- Court: International Court of Justice
- Decided: 12 April 1960
- Citation: ICJ Reports 1960

Keywords
- Right of passage, enclaves, sovereignty, international law

= Right of Passage over Indian Territory (Portugal v. India) =

International Law case

Right of Passage over Indian Territory (Portugal v. India) was a 1960 judgment of the International Court of Justice (ICJ) in the case of Portugal's assertion to a right of passage over Indian territory to access its enclaves of Dadra and Nagar Haveli from Daman. Portugal argued that it possessed a customary and historical right of transit over persons, goods, and officials, including armed forces, while India argued that any previous toleration of passage had always been permissive and may be legally withdrawn.
== Background ==
The Portuguese had dominion over some regions of India for a hundred years plus between 1505 and 1961. The regions, as a whole, were termed Portuguese India and included:
1. Goa
2. Dadra and Nagar Haveli
3. Damao (Daman)
4. Diu

After Indian independence in 1947, Portugal had maintained certain minor enclaves within India, such as Dadra and Nagar Haveli, that were completely surrounded by Indian territory. In August 1961, Dadra and Nagar Haveli were incorporated into India. Dadra and Nagar Haveli were merged within India in August 1961. Up to December 11, the Prime Minister Jawaharlal Nehru had issued the warning that "India's patience was exhausted". On December 19, the Portuguese control over Goa, Daman, and Diu ended as the result of an Indian military operation.
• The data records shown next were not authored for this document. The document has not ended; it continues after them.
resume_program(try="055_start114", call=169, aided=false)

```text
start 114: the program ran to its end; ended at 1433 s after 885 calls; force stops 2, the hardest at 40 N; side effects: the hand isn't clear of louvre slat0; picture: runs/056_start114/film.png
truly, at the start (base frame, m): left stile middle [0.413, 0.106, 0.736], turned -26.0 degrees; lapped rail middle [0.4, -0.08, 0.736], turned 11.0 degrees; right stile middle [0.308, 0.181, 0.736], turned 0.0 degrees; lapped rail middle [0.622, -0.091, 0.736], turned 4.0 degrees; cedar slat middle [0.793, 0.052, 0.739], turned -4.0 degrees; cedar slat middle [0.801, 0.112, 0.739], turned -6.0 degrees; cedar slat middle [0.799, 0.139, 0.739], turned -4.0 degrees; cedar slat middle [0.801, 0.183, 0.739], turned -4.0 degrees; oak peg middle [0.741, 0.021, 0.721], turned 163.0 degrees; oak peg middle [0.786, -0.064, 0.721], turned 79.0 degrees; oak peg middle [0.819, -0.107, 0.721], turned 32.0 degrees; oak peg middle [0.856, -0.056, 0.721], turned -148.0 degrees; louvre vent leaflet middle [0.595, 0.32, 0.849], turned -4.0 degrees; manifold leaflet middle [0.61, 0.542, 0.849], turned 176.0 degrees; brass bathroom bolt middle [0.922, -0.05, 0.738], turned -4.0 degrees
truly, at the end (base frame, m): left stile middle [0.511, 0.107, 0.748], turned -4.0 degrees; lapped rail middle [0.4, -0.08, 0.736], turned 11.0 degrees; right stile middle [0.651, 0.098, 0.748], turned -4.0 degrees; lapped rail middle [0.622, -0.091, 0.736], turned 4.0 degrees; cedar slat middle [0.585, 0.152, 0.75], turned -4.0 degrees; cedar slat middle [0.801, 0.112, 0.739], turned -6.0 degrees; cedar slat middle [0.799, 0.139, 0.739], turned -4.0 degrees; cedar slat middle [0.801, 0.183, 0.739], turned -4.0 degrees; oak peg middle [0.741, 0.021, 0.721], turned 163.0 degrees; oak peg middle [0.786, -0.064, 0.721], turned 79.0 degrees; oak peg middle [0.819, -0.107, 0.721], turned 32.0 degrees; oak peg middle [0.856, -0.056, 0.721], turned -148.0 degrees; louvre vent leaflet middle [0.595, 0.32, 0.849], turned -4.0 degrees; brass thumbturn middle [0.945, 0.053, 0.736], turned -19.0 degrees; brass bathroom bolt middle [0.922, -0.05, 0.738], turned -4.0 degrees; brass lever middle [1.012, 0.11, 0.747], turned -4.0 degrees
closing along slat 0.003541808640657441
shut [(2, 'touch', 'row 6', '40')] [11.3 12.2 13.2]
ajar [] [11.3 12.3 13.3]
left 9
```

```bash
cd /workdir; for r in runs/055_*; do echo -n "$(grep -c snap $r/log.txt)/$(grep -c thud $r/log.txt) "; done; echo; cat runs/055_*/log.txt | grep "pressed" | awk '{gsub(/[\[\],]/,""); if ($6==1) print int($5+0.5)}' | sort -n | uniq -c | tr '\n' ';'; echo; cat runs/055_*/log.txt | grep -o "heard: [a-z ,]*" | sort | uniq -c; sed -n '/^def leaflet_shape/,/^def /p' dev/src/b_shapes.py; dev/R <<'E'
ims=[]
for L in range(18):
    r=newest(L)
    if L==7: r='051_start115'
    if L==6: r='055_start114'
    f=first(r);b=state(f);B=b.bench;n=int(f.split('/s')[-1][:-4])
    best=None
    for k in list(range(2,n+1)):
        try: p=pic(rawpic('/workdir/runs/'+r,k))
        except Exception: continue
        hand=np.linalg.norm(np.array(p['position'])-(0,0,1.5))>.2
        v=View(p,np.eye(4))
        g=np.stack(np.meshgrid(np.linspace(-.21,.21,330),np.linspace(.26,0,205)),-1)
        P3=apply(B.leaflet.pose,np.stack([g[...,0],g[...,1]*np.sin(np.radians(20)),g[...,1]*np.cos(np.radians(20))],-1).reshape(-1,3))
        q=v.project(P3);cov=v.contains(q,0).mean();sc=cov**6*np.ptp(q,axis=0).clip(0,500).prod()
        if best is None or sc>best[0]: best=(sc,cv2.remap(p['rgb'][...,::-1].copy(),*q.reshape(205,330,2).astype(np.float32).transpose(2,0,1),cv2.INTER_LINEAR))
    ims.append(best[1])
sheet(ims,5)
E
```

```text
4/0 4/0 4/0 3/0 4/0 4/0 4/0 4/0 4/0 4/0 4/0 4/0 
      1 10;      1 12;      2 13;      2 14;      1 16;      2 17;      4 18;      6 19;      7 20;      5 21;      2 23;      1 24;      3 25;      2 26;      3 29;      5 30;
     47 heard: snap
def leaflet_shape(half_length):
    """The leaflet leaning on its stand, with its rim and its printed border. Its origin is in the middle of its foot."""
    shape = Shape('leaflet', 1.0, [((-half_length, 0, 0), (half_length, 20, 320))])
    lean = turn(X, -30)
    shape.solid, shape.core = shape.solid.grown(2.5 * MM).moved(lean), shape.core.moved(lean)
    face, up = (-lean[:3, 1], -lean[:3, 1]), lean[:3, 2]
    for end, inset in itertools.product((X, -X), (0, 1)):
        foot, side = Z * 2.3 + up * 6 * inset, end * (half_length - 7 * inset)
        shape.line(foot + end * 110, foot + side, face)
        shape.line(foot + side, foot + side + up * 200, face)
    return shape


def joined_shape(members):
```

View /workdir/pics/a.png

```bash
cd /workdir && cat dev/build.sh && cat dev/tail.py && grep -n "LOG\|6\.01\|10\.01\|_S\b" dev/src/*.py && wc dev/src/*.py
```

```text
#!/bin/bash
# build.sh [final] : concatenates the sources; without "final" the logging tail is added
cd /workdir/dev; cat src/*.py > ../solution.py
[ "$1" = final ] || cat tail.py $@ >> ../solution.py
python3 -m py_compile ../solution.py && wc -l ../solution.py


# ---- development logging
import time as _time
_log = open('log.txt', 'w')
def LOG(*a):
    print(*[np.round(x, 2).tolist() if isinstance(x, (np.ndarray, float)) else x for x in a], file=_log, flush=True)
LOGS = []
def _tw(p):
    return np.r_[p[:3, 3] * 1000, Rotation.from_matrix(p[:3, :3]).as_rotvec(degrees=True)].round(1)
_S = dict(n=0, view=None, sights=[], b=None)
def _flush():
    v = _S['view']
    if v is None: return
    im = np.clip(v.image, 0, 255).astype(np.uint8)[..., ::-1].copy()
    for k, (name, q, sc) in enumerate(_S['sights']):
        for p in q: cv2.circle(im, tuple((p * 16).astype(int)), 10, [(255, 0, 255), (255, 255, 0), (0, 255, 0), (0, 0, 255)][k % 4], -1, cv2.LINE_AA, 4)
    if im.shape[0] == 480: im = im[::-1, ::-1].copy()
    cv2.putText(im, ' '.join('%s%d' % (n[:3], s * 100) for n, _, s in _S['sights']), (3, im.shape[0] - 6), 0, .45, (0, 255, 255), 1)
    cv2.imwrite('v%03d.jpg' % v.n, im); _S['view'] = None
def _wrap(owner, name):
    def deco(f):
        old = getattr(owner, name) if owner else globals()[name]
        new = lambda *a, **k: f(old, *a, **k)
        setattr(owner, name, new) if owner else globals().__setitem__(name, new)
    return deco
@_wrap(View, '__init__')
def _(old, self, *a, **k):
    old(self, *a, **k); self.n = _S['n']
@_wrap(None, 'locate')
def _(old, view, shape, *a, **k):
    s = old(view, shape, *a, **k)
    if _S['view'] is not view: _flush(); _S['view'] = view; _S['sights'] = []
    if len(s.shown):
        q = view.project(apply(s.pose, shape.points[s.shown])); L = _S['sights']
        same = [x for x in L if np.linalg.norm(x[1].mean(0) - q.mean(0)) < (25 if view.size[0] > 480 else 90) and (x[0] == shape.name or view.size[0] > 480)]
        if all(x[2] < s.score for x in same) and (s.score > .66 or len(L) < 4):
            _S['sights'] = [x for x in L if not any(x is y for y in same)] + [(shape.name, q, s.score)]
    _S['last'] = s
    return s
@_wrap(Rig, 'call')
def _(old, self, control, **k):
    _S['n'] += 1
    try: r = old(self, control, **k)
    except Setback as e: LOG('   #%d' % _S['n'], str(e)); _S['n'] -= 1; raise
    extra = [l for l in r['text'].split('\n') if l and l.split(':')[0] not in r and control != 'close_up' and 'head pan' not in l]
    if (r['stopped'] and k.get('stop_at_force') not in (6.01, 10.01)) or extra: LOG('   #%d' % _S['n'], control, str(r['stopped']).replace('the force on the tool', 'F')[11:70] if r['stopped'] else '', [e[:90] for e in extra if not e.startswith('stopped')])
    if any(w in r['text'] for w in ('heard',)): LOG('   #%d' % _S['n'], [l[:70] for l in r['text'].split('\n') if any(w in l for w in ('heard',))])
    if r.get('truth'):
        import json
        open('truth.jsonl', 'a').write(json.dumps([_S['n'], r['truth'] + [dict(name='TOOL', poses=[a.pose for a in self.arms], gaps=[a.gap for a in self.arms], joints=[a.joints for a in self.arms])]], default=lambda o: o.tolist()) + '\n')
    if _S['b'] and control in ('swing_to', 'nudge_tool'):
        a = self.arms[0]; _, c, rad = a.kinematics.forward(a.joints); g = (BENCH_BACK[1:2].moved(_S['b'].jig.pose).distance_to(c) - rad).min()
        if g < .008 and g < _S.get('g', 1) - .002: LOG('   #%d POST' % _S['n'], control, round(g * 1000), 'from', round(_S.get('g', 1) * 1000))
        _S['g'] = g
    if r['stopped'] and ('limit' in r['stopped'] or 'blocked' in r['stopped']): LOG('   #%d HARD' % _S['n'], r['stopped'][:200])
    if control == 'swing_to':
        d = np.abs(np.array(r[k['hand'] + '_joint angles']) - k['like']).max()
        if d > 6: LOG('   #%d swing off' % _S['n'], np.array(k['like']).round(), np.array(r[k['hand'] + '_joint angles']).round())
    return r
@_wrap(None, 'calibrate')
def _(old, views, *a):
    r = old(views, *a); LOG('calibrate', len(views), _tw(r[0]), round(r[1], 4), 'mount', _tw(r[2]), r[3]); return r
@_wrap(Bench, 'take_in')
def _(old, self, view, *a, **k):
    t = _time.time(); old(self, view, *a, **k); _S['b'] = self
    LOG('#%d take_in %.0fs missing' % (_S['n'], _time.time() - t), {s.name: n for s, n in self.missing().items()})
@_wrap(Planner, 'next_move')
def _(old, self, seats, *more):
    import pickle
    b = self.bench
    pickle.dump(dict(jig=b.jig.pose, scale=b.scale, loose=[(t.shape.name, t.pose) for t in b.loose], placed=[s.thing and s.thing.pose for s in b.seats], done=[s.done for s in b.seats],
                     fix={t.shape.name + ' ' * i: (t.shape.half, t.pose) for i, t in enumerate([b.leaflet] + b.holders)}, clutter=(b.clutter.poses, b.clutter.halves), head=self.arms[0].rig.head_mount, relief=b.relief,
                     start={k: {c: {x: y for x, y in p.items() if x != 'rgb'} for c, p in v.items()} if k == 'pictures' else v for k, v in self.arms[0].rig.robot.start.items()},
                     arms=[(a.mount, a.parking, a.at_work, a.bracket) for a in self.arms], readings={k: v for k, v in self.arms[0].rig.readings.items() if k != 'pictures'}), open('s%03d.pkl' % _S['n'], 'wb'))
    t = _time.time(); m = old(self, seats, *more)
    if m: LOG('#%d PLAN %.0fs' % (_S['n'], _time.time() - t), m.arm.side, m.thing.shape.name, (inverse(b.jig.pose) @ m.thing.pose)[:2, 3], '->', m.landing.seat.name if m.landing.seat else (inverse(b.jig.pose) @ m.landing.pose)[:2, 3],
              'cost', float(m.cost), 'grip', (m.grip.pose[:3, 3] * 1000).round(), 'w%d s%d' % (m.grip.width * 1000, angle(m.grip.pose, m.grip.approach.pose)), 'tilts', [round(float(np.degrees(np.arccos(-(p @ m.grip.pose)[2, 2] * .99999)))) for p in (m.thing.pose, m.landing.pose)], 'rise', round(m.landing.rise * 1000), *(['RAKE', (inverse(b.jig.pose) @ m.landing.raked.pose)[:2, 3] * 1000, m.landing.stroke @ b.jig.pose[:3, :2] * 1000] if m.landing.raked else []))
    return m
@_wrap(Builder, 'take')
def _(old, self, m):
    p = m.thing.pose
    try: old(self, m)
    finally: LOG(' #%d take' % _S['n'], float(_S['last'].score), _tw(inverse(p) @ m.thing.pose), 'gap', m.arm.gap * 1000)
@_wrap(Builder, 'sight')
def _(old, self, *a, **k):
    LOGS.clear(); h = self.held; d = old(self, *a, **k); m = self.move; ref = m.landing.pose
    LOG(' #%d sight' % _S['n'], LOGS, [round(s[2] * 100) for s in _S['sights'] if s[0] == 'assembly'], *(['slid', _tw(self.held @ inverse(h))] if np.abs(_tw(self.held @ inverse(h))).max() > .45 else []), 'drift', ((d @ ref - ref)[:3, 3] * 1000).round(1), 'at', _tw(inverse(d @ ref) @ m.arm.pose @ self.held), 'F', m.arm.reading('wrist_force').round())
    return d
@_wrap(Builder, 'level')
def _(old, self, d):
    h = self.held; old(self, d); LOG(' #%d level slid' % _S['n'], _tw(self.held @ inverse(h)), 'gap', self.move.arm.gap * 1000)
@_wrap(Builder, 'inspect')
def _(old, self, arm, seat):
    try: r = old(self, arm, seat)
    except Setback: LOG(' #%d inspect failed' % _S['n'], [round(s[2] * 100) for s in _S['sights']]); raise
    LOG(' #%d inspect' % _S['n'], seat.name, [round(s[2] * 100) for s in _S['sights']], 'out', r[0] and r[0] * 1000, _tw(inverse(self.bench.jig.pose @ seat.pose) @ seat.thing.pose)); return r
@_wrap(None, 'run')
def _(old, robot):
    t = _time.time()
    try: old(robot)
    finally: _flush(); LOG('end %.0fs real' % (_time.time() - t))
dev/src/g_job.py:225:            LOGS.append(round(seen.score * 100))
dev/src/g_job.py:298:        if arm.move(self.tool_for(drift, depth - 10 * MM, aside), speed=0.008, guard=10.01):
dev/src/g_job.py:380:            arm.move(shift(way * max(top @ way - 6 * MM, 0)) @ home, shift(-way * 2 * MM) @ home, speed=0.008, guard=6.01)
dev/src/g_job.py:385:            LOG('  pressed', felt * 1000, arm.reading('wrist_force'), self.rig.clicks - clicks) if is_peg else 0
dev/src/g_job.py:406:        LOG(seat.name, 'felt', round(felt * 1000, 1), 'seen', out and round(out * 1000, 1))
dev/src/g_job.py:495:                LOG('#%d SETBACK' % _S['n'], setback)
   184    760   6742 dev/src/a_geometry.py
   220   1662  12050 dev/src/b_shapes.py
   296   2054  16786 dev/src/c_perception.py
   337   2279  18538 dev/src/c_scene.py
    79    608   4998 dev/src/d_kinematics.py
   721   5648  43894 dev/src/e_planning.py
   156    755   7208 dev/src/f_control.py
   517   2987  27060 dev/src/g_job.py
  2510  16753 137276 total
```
From 1954 to 1961, with the withdrawal of Dadra and Nagar Haveli from Portuguese control, Portugal's Indian possessions were no longer contiguous. Portugal was refused the right of passage to Indian officials and armed forces, and Portugal brought the matter to the ICJ in December 1955 in the form of an application.
== Proceedings ==
The case was brought to the ICJ on 22 December 1955 by Portugal Itrtugal asserted that it had a right of passage that was legally enforceable, founded on historical treaties (including one with the British Indian state of Pune under the Maratha ruler) and uniform practice during British India.

Portugal submitted that India had violated international law by obstructing its ability to administer its enclaves. Its claims included:
1. A right of passage for persons, goods, civil and armed officials between Daman and Dadra and Nagar Haveli, and between the enclaves themselves.
2. India’s obstruction constituted obstruction of Portuguese sovereignty.
3. A request that the ICJ direct India to cease military action and restore the right of passage.

India raised six preliminary objections to jurisdiction and admissibility:

First objection: Portugal’s declaration of acceptance was invalid due to a reservation allowing exclusions at any time. (Dismissed)

Second objection: The case was premature as India had not been formally notified of Portugal’s declaration. (Dismissed)

Third objection: No "legal dispute" existed amongst the parties, as negotiations had not been exhausted. (Dismissed)

Fourth objection: India was deprived of its right to reciprocity. (Dismissed)

Fifth objection: The matter fell within India’s domestic jurisdiction. (Joined to merits)

Sixth objection: The dispute arose prior to 1930 and was excluded by India’s reservation to the treaty. (Joined to merits)

== Judgment on Merits ==
The ICJ delivered its judgment on 12 April 1960. By a majority of 11 votes to 4, the Court decided that Portugal had a limited right of passage for private persons, civil officials, and goods necessary for the exercise of its sovereignty over the enclaves, based on accepyted historical practice.

However, by a narrower majority of 9 votes, the Court held that Portugal did not have a right to move armed forces, armed police, or military supplies across Indian territory. India was not in breach of international law when it restricted such passage.

The Court examined Portugal’s argument based on an 18th-century treaty with the Marathas, and ruled that it conferred only right to collect revenue and not sovereignty. Sovereignty was established through Portuguese administrative control, later recognized by British India and tacitly accepted by independent India.

The Court also held that India had a right to regulate civilian passage in light of regional tensions, and rejected Portugal’s contention that India unlawfully restricted delegations in the 1950s.

== Dissenting Opinions ==
Vice-President Badawi, Judge Klaestad (with Judge ad hoc Fernandes), and Indian Judge ad hoc M. C. Chagla were in dissent. They argued that sovereignty necessarily encompassed the right to use armed forces for administration, and restrictions imposed by India unlawfully curbed Portugal’s rights.

== Subsequent Developments ==
The judgment was followed by India’s military annexation of Goa, Daman, and Diu in December 1961, marking the eventual end to the Portuguese colonial rule in India.

Dadra and Nagar Haveli was formally incorporated into India by the Constitution (Tenth Amendment) Act, 1961. This amendment inserted Article 240(1)(c) which empowerd the President to make regulations for the territory, and confirmed administration under Article 239 of the Constitution of India.